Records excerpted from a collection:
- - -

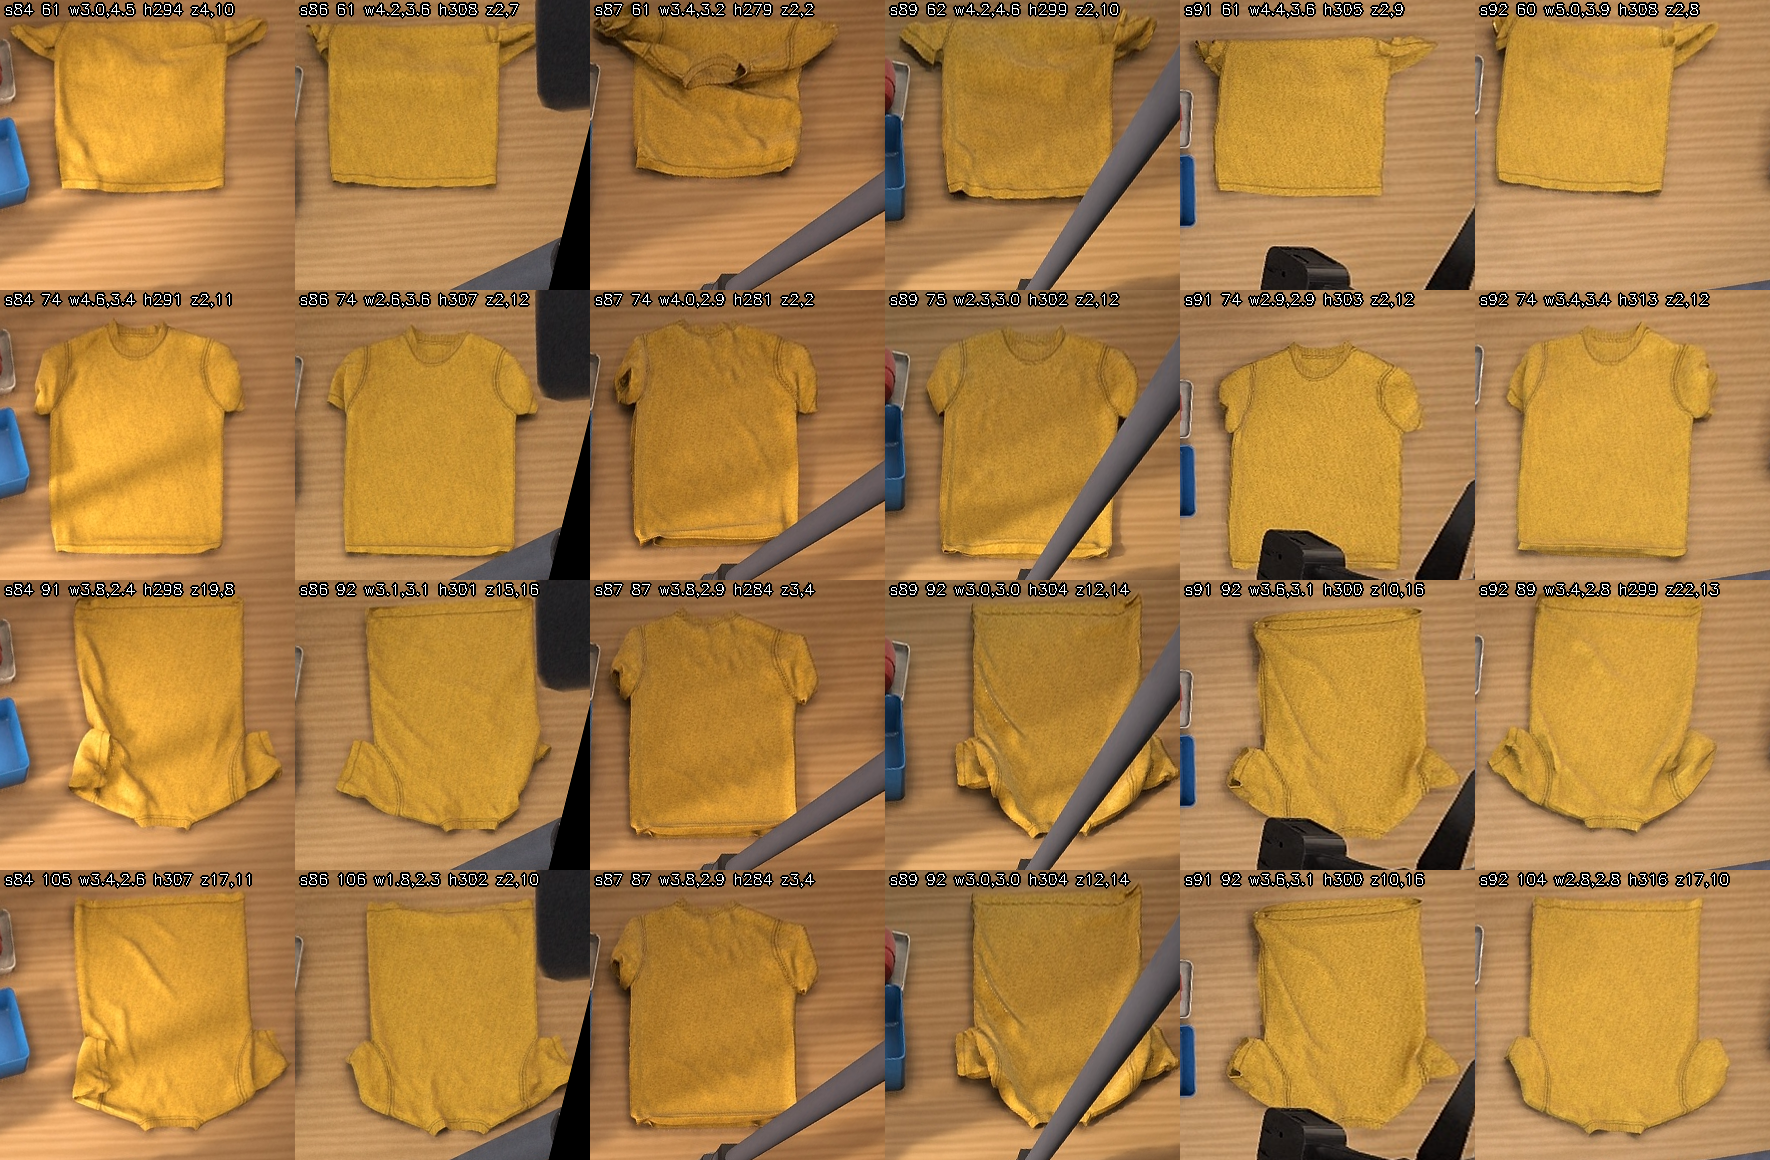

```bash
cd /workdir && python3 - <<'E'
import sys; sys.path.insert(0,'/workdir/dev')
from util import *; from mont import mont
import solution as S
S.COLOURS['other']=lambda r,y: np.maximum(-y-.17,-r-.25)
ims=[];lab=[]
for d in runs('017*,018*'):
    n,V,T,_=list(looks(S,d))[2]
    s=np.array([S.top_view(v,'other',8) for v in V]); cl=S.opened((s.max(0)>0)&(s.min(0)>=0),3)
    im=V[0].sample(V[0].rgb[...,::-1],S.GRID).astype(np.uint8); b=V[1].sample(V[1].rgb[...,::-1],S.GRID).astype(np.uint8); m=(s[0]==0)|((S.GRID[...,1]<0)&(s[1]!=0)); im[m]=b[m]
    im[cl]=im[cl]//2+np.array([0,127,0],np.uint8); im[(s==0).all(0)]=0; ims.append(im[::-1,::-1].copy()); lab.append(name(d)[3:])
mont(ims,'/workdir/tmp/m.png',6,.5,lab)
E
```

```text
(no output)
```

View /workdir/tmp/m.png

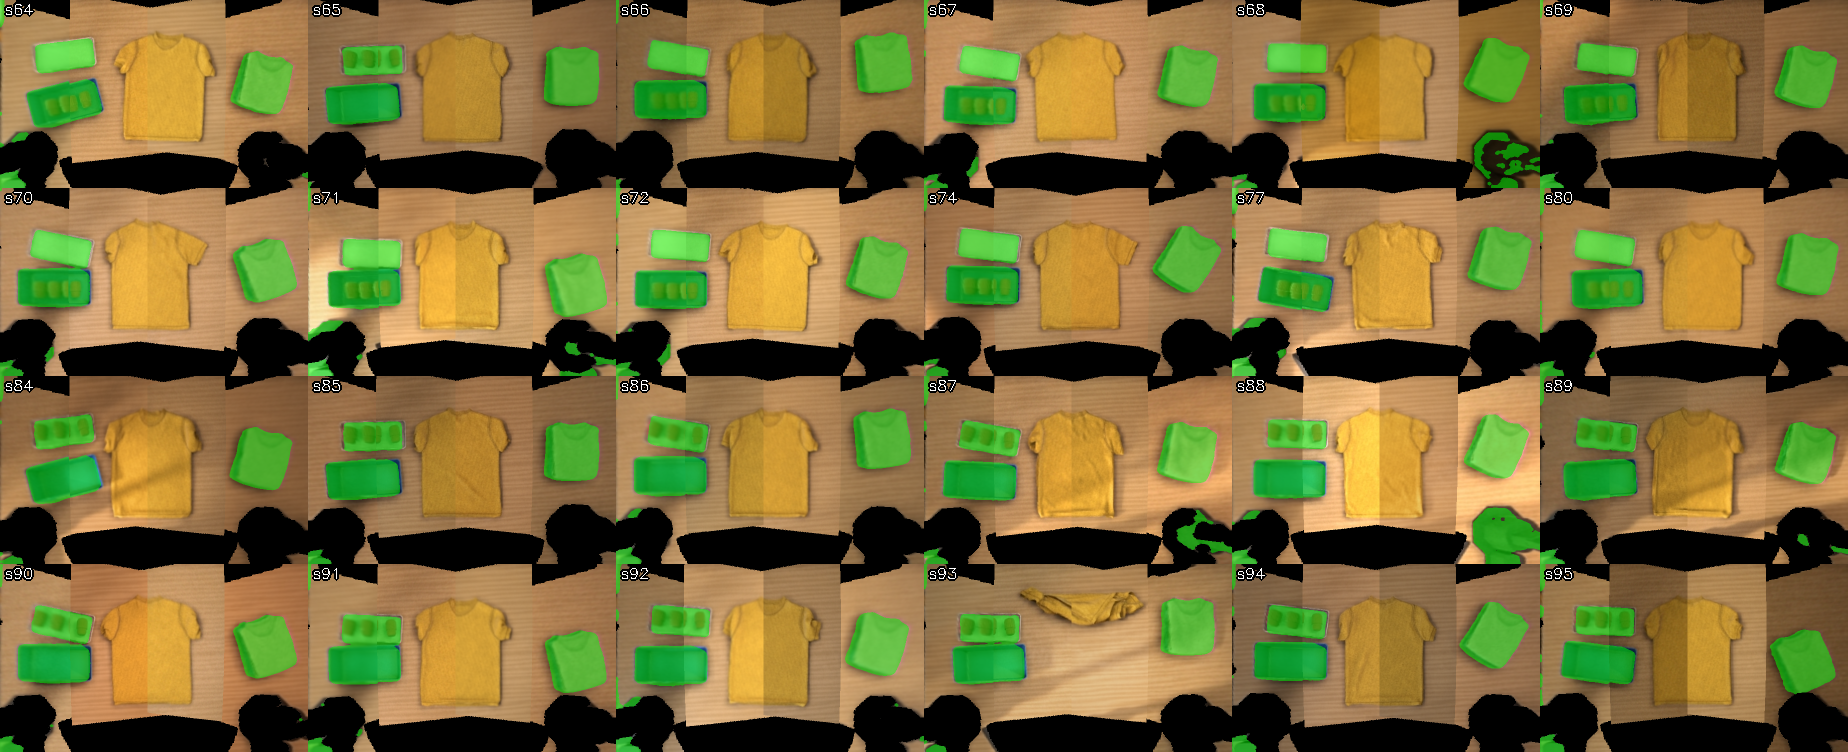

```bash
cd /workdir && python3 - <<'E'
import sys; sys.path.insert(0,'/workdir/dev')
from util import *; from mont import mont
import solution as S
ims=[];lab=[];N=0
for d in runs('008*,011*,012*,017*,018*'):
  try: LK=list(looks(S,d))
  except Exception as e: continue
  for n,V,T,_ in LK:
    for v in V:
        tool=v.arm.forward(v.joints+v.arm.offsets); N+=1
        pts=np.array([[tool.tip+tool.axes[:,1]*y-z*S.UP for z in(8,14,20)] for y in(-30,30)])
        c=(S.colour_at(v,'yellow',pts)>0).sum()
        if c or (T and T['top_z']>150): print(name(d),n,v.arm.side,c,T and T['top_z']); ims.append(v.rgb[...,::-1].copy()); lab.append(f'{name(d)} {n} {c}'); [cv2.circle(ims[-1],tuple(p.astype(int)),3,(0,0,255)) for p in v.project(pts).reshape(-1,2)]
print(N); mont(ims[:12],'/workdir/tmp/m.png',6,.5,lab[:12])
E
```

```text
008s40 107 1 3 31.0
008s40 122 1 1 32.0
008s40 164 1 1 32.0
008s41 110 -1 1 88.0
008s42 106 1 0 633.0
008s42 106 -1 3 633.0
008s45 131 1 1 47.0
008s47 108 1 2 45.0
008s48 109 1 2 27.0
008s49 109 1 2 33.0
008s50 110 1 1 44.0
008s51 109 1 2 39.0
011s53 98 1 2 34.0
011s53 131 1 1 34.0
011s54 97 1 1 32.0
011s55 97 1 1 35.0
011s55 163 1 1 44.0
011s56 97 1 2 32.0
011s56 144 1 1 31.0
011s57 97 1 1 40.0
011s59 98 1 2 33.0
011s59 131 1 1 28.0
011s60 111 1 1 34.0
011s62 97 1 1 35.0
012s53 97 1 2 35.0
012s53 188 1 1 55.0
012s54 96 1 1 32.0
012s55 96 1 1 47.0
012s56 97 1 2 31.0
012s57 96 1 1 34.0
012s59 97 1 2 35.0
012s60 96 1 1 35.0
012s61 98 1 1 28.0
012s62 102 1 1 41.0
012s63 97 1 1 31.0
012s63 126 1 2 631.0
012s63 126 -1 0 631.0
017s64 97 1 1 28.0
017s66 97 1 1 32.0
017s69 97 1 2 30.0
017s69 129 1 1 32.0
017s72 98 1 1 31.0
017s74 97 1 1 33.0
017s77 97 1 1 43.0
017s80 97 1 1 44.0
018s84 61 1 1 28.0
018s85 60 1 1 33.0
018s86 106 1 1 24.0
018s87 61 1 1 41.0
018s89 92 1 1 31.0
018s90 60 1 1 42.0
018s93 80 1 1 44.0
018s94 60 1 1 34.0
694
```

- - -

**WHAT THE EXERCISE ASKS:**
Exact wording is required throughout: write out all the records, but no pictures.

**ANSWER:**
```bash
cd /workdir && python3 - <<'E'
import sys; sys.path.insert(0,'/workdir/dev')
from util import *; from mont import mont
import solution as S
S.COLOURS['other']=lambda r,y: np.maximum(-y-.17,-r-.25)
ims=[];lab=[]
for d in runs('017*,018*'):
    n,V,T,_=list(looks(S,d))[2]
    s=np.array([S.top_view(v,'other',8) for v in V]); cl=S.opened((s.max(0)>0)&(s.min(0)>=0),3)
    im=V[0].sample(V[0].rgb[...,::-1],S.GRID).astype(np.uint8); b=V[1].sample(V[1].rgb[...,::-1],S.GRID).astype(np.uint8); m=(s[0]==0)|((S.GRID[...,1]<0)&(s[1]!=0)); im[m]=b[m]
    im[cl]=im[cl]//2+np.array([0,127,0],np.uint8); im[(s==0).all(0)]=0; ims.append(im[::-1,::-1].copy()); lab.append(name(d)[3:])
mont(ims,'/workdir/tmp/m.png',6,.5,lab)
E
```

```text
(no output)
```

View /workdir/tmp/m.png


```bash
cd /workdir && python3 - <<'E'
import sys; sys.path.insert(0,'/workdir/dev')
from util import *; from mont import mont
import solution as S
ims=[];lab=[];N=0
for d in runs('008*,011*,012*,017*,018*'):
  try: LK=list(looks(S,d))
  except Exception as e: continue
  for n,V,T,_ in LK:
    for v in V:
        tool=v.arm.forward(v.joints+v.arm.offsets); N+=1
        pts=np.array([[tool.tip+tool.axes[:,1]*y-z*S.UP for z in(8,14,20)] for y in(-30,30)])
        c=(S.colour_at(v,'yellow',pts)>0).sum()
        if c or (T and T['top_z']>150): print(name(d),n,v.arm.side,c,T and T['top_z']); ims.append(v.rgb[...,::-1].copy()); lab.append(f'{name(d)} {n} {c}'); [cv2.circle(ims[-1],tuple(p.astype(int)),3,(0,0,255)) for p in v.project(pts).reshape(-1,2)]
print(N); mont(ims[:12],'/workdir/tmp/m.png',6,.5,lab[:12])
E
```

```text
008s40 107 1 3 31.0
008s40 122 1 1 32.0
008s40 164 1 1 32.0
008s41 110 -1 1 88.0
008s42 106 1 0 633.0
008s42 106 -1 3 633.0
008s45 131 1 1 47.0
008s47 108 1 2 45.0
008s48 109 1 2 27.0
008s49 109 1 2 33.0
008s50 110 1 1 44.0
008s51 109 1 2 39.0
011s53 98 1 2 34.0
011s53 131 1 1 34.0
011s54 97 1 1 32.0
011s55 97 1 1 35.0
011s55 163 1 1 44.0
011s56 97 1 2 32.0
011s56 144 1 1 31.0
011s57 97 1 1 40.0
011s59 98 1 2 33.0
011s59 131 1 1 28.0
011s60 111 1 1 34.0
011s62 97 1 1 35.0
012s53 97 1 2 35.0
012s53 188 1 1 55.0
012s54 96 1 1 32.0
012s55 96 1 1 47.0
012s56 97 1 2 31.0
012s57 96 1 1 34.0
012s59 97 1 2 35.0
012s60 96 1 1 35.0
012s61 98 1 1 28.0
012s62 102 1 1 41.0
012s63 97 1 1 31.0
012s63 126 1 2 631.0
012s63 126 -1 0 631.0
017s64 97 1 1 28.0
017s66 97 1 1 32.0
017s69 97 1 2 30.0
017s69 129 1 1 32.0
017s72 98 1 1 31.0
017s74 97 1 1 33.0
017s77 97 1 1 43.0
017s80 97 1 1 44.0
018s84 61 1 1 28.0
018s85 60 1 1 33.0
018s86 106 1 1 24.0
018s87 61 1 1 41.0
018s89 92 1 1 31.0
018s90 60 1 1 42.0
018s93 80 1 1 44.0
018s94 60 1 1 34.0
694
```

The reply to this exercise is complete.